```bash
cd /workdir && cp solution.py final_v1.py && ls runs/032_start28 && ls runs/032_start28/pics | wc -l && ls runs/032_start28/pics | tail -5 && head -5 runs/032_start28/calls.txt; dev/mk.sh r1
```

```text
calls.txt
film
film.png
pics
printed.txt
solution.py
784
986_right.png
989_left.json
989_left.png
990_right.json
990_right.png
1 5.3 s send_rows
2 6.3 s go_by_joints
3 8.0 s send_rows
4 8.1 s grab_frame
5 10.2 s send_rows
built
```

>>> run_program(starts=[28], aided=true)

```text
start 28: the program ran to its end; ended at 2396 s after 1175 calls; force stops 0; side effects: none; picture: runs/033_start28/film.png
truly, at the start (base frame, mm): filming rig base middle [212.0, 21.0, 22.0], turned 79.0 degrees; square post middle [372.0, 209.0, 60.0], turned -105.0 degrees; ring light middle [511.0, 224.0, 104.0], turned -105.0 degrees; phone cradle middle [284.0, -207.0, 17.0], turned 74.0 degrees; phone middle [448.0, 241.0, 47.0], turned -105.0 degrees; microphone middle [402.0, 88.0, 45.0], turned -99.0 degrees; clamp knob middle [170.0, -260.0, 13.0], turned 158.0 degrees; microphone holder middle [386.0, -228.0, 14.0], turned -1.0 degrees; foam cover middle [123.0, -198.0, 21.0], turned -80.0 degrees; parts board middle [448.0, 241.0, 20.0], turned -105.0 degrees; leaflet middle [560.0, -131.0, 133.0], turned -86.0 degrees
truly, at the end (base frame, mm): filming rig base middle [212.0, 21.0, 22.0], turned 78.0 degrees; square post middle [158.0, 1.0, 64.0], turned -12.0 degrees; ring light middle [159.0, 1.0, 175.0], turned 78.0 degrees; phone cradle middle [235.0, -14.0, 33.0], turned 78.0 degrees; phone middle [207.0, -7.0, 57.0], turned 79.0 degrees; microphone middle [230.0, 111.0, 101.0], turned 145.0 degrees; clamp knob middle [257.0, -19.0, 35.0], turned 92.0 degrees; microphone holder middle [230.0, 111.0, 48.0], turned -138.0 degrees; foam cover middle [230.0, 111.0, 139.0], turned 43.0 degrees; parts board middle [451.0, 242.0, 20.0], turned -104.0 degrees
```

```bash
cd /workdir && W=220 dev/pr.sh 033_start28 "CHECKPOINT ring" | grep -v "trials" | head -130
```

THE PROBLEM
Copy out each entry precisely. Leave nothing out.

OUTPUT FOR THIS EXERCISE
```bash
cd /workdir && cp solution.py final_v1.py && ls runs/032_start28 && ls runs/032_start28/pics | wc -l && ls runs/032_start28/pics | tail -5 && head -5 runs/032_start28/calls.txt; dev/mk.sh r1
```

```text
calls.txt
film
film.png
pics
printed.txt
solution.py
784
986_right.png
989_left.json
989_left.png
990_right.json
990_right.png
1 5.3 s send_rows
2 6.3 s go_by_joints
3 8.0 s send_rows
4 8.1 s grab_frame
5 10.2 s send_rows
built
```

>>> run_program(starts=[28], aided=true)

```text
start 28: the program ran to its end; ended at 2396 s after 1175 calls; force stops 0; side effects: none; picture: runs/033_start28/film.png
truly, at the start (base frame, mm): filming rig base middle [212.0, 21.0, 22.0], turned 79.0 degrees; square post middle [372.0, 209.0, 60.0], turned -105.0 degrees; ring light middle [511.0, 224.0, 104.0], turned -105.0 degrees; phone cradle middle [284.0, -207.0, 17.0], turned 74.0 degrees; phone middle [448.0, 241.0, 47.0], turned -105.0 degrees; microphone middle [402.0, 88.0, 45.0], turned -99.0 degrees; clamp knob middle [170.0, -260.0, 13.0], turned 158.0 degrees; microphone holder middle [386.0, -228.0, 14.0], turned -1.0 degrees; foam cover middle [123.0, -198.0, 21.0], turned -80.0 degrees; parts board middle [448.0, 241.0, 20.0], turned -105.0 degrees; leaflet middle [560.0, -131.0, 133.0], turned -86.0 degrees
truly, at the end (base frame, mm): filming rig base middle [212.0, 21.0, 22.0], turned 78.0 degrees; square post middle [158.0, 1.0, 64.0], turned -12.0 degrees; ring light middle [159.0, 1.0, 175.0], turned 78.0 degrees; phone cradle middle [235.0, -14.0, 33.0], turned 78.0 degrees; phone middle [207.0, -7.0, 57.0], turned 79.0 degrees; microphone middle [230.0, 111.0, 101.0], turned 145.0 degrees; clamp knob middle [257.0, -19.0, 35.0], turned 92.0 degrees; microphone holder middle [230.0, 111.0, 48.0], turned -138.0 degrees; foam cover middle [230.0, 111.0, 139.0], turned 43.0 degrees; parts board middle [451.0, 242.0, 20.0], turned -104.0 degrees
```

```bash
cd /workdir && W=220 dev/pr.sh 033_start28 "CHECKPOINT ring" | grep -v "trials" | head -130
```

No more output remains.